Abstract

Repair of acute damage to the plasma membrane is an important aspect of normal cellular physiology and disruption of this process can result in pathophysiology in a number of human diseases. MG53, a tripartite motif family protein discovered in our lab, is an essential component of the acute membrane repair machinery. It functions as a sensor of oxidation that occurs at the injured cell membrane sites. Upon membrane damage, intracellular vesicles containing MG53 translocate and accumulate to the injured sites to form membrane repair patches. When cells are at resting states, MG53 distributes both in the cytoplasm and at the cell surface through the phosphatidylserine (PS) binding motif.
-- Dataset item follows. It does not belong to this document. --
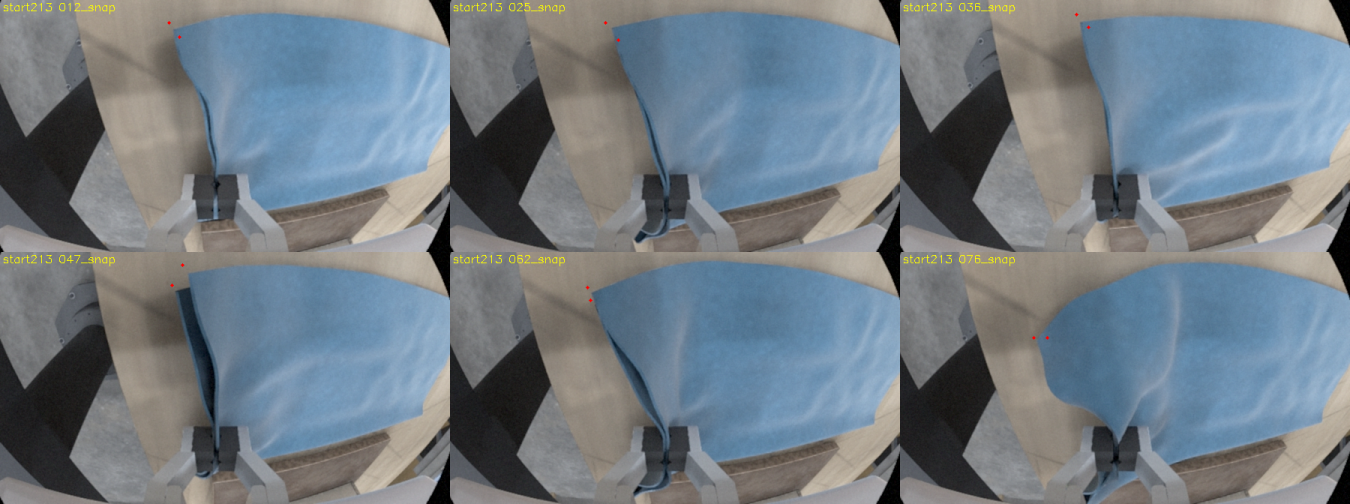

Through the use of superresolution single-molecule fluorescence microscopy, we showed that MG53 is organized in nanometer-scale clusters of ∼25 nm at the surface of resting cells. At the resealed membrane injury sites, clusters that are as big as 100 nm are observed with higher local protein density, consistent with our previous biochemical studies that MG53 forms oligomers upon oxidation. We also investigate two mutant forms of MG53 - the Cys242 point mutation (C242A) and the leucine zipper motif mutant (LZ12), both of which show defective membrane repair capability due to the disrupted disulfide bond formation and impaired oligomerization respectively. Both C242A and LZ12 mutants show decreased cluster size and local protein density at the surface of resting cells.